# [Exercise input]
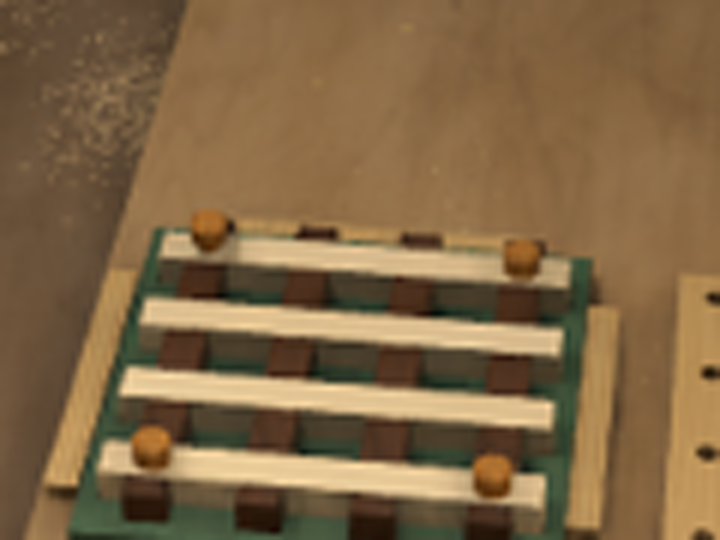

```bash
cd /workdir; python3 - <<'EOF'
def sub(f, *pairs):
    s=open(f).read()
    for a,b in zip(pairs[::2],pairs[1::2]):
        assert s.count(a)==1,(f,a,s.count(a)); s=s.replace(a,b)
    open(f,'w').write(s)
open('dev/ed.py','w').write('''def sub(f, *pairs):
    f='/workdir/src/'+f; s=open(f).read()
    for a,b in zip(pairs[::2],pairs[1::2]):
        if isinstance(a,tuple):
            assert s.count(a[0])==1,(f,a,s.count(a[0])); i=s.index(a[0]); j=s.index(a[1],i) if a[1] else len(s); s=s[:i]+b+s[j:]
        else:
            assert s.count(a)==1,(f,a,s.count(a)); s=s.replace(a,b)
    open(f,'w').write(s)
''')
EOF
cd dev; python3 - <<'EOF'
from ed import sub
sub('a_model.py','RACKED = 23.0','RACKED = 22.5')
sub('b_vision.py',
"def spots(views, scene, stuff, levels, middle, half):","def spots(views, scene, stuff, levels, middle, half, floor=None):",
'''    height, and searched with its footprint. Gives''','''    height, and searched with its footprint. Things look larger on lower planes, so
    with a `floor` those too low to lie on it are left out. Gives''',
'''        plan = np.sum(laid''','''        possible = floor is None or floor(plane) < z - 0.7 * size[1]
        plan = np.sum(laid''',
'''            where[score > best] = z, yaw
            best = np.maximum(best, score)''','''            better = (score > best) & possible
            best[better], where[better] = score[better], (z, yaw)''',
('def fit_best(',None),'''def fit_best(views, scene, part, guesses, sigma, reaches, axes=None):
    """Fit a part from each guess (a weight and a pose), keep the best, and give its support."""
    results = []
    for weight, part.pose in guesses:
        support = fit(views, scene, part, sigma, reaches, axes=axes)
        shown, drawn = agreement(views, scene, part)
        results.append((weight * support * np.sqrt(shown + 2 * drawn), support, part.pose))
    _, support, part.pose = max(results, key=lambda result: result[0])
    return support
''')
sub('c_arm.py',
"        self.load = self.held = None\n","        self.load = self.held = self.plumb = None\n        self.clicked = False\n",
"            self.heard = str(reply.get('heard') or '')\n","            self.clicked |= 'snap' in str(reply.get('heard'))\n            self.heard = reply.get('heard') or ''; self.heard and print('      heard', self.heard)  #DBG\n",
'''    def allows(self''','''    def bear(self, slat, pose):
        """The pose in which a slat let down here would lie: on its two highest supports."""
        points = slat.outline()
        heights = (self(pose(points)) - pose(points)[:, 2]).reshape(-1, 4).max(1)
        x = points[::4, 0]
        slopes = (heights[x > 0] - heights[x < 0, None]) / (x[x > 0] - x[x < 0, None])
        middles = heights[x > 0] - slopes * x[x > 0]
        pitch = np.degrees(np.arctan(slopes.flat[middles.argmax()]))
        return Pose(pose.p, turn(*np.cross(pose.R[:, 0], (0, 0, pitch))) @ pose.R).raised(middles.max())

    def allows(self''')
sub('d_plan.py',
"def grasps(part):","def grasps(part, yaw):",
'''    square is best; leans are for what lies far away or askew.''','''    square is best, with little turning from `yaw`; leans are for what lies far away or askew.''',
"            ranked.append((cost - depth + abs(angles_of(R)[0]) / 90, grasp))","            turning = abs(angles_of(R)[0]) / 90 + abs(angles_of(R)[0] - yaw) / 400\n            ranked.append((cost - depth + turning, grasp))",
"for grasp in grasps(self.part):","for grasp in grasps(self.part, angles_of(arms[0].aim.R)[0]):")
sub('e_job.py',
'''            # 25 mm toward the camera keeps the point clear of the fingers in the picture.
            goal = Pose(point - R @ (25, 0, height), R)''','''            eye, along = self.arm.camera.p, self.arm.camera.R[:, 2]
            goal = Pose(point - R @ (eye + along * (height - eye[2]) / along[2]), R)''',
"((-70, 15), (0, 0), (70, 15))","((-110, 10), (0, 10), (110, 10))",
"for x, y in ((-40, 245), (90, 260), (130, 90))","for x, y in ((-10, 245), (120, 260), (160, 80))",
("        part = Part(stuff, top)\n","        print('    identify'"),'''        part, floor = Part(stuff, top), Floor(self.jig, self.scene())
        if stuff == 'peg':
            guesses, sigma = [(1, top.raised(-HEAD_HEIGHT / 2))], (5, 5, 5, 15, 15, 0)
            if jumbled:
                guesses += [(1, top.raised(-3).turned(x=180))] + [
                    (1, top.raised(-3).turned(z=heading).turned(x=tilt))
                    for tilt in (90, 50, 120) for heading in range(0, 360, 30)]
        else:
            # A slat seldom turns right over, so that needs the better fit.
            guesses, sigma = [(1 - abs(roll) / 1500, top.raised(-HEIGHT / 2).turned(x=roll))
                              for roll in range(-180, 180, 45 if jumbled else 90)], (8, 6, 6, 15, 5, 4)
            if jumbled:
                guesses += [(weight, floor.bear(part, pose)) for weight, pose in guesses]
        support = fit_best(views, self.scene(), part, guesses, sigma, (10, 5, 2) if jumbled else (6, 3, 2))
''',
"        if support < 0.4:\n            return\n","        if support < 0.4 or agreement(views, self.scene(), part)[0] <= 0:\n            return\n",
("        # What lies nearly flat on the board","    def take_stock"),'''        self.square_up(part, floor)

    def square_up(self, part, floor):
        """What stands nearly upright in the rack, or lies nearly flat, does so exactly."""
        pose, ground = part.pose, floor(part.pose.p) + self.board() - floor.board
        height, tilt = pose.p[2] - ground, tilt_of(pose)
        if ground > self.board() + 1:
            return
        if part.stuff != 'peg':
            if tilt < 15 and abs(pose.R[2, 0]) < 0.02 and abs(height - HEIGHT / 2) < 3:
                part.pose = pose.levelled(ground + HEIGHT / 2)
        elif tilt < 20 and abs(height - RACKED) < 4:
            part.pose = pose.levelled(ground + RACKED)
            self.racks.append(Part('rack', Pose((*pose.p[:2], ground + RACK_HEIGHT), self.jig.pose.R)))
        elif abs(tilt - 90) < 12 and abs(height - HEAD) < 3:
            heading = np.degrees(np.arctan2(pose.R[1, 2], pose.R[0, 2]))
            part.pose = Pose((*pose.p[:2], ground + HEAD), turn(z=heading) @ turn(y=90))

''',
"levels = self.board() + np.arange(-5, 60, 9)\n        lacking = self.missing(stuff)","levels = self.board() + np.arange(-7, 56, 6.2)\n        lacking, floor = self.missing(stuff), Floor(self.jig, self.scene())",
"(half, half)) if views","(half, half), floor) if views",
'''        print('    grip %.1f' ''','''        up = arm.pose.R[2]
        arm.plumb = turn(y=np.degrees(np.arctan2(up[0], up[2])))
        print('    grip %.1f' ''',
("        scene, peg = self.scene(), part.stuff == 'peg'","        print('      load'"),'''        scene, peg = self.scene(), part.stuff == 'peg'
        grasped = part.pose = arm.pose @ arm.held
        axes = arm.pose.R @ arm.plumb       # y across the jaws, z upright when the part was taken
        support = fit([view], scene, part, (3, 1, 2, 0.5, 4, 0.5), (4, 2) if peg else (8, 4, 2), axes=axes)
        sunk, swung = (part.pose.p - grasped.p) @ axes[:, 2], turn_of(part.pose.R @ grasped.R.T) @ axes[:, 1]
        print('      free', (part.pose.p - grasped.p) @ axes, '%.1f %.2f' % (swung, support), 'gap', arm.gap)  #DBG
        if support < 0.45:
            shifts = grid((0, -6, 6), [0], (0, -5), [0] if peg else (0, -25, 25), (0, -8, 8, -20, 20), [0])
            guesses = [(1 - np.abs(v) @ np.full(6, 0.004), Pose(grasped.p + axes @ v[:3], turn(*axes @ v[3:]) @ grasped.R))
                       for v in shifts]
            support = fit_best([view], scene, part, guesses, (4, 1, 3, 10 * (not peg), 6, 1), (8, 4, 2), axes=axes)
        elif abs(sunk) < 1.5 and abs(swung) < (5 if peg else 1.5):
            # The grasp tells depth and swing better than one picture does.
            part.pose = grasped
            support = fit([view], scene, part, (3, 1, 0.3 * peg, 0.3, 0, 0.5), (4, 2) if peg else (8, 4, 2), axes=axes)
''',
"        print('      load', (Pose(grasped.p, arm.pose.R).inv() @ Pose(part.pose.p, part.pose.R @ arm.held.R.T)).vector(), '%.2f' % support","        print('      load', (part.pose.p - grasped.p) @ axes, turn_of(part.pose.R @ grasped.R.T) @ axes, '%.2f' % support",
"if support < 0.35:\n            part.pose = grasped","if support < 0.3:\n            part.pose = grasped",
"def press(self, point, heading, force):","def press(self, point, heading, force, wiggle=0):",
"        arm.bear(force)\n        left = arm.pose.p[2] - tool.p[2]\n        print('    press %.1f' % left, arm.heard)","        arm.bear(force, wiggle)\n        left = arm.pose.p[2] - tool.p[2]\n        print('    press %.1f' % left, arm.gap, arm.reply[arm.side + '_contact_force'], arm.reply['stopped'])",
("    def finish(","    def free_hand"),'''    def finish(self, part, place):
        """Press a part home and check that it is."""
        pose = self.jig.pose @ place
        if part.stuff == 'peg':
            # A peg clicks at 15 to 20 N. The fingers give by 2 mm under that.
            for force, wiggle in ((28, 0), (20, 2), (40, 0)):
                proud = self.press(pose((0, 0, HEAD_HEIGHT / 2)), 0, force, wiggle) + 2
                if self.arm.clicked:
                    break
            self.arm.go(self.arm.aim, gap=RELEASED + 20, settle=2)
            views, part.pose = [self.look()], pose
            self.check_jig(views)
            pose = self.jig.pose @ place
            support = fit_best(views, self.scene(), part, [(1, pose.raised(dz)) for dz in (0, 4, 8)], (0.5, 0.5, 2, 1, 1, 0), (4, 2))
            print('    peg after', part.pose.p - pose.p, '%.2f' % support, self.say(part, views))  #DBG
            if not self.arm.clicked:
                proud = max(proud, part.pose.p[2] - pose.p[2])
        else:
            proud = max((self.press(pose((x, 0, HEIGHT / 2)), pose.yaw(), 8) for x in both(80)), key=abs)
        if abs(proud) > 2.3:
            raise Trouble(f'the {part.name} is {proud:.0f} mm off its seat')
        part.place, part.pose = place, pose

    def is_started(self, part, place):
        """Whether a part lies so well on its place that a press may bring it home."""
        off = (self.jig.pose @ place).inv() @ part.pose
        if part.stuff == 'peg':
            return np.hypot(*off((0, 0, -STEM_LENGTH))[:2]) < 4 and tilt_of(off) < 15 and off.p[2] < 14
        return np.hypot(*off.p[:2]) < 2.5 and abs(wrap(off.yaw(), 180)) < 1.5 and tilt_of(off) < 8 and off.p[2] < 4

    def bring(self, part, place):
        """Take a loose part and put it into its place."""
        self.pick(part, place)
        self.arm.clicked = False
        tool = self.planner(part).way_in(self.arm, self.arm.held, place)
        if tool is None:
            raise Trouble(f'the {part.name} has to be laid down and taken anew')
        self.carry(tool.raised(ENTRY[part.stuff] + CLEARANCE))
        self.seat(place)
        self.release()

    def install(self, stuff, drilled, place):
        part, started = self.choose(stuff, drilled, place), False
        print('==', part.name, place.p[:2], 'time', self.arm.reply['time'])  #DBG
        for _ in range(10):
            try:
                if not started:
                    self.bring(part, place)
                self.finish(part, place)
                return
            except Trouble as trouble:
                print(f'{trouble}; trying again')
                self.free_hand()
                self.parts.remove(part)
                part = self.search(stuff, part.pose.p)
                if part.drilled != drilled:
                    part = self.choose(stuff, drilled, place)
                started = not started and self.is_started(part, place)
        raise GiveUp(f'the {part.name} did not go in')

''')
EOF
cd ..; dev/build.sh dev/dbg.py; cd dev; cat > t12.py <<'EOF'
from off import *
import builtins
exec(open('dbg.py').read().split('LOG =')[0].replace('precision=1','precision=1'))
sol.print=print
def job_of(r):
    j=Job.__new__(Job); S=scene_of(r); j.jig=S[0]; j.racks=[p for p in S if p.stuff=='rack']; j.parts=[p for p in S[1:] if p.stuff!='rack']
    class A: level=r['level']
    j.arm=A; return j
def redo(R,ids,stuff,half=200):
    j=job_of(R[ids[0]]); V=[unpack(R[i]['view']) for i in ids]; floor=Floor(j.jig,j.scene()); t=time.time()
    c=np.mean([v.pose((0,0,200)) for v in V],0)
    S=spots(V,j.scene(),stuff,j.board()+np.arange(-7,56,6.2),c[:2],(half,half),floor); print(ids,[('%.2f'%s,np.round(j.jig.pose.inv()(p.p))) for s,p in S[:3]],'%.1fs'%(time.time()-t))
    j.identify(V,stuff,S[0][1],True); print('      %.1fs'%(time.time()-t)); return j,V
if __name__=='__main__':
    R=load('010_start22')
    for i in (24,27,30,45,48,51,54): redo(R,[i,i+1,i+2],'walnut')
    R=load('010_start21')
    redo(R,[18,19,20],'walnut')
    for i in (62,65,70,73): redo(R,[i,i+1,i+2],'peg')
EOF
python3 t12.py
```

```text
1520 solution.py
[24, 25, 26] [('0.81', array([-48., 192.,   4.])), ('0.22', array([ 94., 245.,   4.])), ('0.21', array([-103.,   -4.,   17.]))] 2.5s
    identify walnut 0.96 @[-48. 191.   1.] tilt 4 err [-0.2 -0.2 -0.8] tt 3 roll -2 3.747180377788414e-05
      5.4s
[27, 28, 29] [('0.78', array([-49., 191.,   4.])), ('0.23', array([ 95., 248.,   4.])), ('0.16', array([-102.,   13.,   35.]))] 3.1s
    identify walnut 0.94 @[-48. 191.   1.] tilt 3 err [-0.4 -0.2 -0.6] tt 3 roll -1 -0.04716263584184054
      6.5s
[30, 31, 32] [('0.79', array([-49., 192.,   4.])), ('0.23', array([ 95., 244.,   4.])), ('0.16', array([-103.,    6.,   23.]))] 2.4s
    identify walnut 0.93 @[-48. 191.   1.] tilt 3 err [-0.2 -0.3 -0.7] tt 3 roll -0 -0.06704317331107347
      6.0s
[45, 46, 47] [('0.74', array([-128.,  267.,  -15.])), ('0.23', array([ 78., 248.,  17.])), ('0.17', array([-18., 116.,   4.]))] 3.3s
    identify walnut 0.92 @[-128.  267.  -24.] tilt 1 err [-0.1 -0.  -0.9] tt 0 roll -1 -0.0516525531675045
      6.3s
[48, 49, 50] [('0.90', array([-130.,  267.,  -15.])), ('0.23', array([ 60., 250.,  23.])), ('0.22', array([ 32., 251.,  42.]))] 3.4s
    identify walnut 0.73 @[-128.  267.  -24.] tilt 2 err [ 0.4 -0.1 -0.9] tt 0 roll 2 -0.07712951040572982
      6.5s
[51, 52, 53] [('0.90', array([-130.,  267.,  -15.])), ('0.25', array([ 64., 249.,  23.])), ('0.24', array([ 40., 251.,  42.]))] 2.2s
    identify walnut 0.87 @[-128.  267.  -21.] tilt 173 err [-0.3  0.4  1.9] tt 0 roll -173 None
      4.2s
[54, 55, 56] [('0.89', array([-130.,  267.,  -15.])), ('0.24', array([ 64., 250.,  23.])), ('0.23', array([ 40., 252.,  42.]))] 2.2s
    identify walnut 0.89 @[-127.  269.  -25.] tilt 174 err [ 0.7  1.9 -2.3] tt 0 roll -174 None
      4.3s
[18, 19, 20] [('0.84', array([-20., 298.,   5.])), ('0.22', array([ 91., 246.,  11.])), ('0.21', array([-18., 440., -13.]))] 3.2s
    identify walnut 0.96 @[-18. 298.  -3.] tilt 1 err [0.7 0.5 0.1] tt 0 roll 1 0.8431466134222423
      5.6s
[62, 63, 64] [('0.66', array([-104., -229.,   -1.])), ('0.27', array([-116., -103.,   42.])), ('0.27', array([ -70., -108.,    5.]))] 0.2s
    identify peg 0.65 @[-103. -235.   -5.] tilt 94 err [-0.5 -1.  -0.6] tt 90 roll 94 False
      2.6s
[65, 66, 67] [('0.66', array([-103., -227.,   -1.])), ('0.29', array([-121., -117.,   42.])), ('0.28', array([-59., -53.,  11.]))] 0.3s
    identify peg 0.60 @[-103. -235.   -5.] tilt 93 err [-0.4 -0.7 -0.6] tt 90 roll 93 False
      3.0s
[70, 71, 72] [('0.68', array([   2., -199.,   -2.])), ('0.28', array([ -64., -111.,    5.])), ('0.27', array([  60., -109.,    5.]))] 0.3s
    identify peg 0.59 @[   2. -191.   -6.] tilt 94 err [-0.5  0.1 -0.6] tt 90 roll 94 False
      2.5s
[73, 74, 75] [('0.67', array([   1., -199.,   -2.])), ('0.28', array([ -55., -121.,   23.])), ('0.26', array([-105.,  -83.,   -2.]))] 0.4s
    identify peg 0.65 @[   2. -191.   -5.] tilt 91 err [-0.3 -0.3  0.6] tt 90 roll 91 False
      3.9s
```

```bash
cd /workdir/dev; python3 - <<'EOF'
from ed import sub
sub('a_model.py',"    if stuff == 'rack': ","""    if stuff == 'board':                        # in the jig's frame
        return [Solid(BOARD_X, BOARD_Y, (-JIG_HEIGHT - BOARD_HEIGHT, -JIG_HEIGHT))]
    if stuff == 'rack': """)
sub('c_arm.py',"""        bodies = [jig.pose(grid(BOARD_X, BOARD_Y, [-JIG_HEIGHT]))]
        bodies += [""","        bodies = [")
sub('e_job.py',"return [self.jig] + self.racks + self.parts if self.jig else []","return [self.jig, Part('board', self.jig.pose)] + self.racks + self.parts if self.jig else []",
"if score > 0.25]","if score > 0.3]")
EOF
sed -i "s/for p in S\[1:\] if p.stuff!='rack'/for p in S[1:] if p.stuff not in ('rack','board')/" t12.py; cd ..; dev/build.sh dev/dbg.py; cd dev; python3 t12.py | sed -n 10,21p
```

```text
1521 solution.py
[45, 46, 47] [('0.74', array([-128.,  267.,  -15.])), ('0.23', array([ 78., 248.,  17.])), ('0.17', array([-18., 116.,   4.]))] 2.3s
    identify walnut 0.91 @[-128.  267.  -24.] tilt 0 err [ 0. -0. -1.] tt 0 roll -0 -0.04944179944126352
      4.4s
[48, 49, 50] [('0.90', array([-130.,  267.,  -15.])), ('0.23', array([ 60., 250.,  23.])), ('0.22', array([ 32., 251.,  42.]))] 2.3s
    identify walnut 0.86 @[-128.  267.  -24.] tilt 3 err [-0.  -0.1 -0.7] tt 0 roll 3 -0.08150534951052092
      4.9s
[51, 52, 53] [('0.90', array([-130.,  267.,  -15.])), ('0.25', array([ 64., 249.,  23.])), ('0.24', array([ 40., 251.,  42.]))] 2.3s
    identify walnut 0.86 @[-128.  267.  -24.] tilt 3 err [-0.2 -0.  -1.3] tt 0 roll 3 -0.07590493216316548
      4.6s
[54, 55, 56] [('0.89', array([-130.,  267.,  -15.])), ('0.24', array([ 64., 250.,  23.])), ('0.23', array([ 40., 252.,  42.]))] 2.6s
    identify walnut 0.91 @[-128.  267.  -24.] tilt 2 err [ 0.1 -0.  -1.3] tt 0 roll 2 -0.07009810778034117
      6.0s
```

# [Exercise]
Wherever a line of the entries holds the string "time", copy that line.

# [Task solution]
        print('==', part.name, place.p[:2], 'time', self.arm.reply['time'])  #DBG
    j=job_of(R[ids[0]]); V=[unpack(R[i]['view']) for i in ids]; floor=Floor(j.jig,j.scene()); t=time.time()
    S=spots(V,j.scene(),stuff,j.board()+np.arange(-7,56,6.2),c[:2],(half,half),floor); print(ids,[('%.2f'%s,np.round(j.jig.pose.inv()(p.p))) for s,p in S[:3]],'%.1fs'%(time.time()-t))
    j.identify(V,stuff,S[0][1],True); print('      %.1fs'%(time.time()-t)); return j,V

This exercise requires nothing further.